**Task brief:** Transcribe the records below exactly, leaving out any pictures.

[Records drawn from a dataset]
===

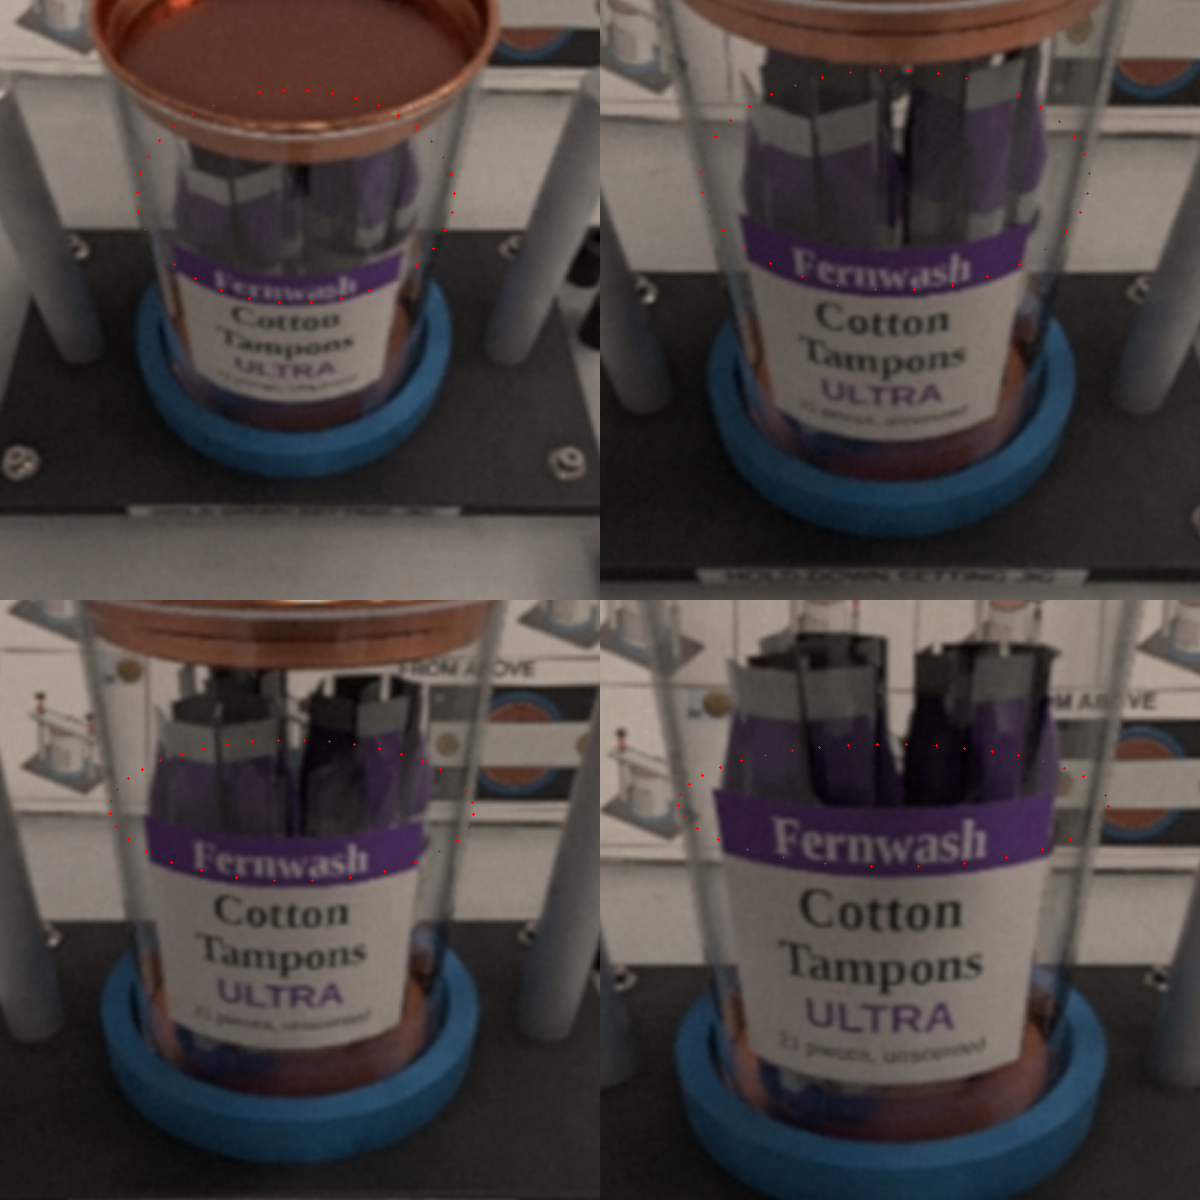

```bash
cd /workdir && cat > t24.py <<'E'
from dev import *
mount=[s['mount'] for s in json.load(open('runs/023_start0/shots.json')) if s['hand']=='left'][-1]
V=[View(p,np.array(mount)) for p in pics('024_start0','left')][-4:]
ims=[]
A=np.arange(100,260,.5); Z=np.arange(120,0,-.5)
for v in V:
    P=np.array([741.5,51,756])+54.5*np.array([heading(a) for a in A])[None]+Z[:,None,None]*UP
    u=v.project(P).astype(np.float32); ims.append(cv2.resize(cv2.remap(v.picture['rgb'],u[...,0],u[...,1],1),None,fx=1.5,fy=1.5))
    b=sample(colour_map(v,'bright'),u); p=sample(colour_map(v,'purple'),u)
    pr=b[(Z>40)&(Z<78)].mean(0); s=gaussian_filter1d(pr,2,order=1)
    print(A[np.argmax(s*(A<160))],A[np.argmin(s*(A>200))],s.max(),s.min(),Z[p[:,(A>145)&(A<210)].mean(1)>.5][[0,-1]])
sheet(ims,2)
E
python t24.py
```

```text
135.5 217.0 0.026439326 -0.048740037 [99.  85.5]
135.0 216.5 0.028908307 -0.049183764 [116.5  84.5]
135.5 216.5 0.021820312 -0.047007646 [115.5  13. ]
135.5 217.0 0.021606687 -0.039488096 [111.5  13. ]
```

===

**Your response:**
```bash
cd /workdir && cat > t24.py <<'E'
from dev import *
mount=[s['mount'] for s in json.load(open('runs/023_start0/shots.json')) if s['hand']=='left'][-1]
V=[View(p,np.array(mount)) for p in pics('024_start0','left')][-4:]
ims=[]
A=np.arange(100,260,.5); Z=np.arange(120,0,-.5)
for v in V:
    P=np.array([741.5,51,756])+54.5*np.array([heading(a) for a in A])[None]+Z[:,None,None]*UP
    u=v.project(P).astype(np.float32); ims.append(cv2.resize(cv2.remap(v.picture['rgb'],u[...,0],u[...,1],1),None,fx=1.5,fy=1.5))
    b=sample(colour_map(v,'bright'),u); p=sample(colour_map(v,'purple'),u)
    pr=b[(Z>40)&(Z<78)].mean(0); s=gaussian_filter1d(pr,2,order=1)
    print(A[np.argmax(s*(A<160))],A[np.argmin(s*(A>200))],s.max(),s.min(),Z[p[:,(A>145)&(A<210)].mean(1)>.5][[0,-1]])
sheet(ims,2)
E
python t24.py
```

```text
135.5 217.0 0.026439326 -0.048740037 [99.  85.5]
135.0 216.5 0.028908307 -0.049183764 [116.5  84.5]
135.5 216.5 0.021820312 -0.047007646 [115.5  13. ]
135.5 217.0 0.021606687 -0.039488096 [111.5  13. ]
```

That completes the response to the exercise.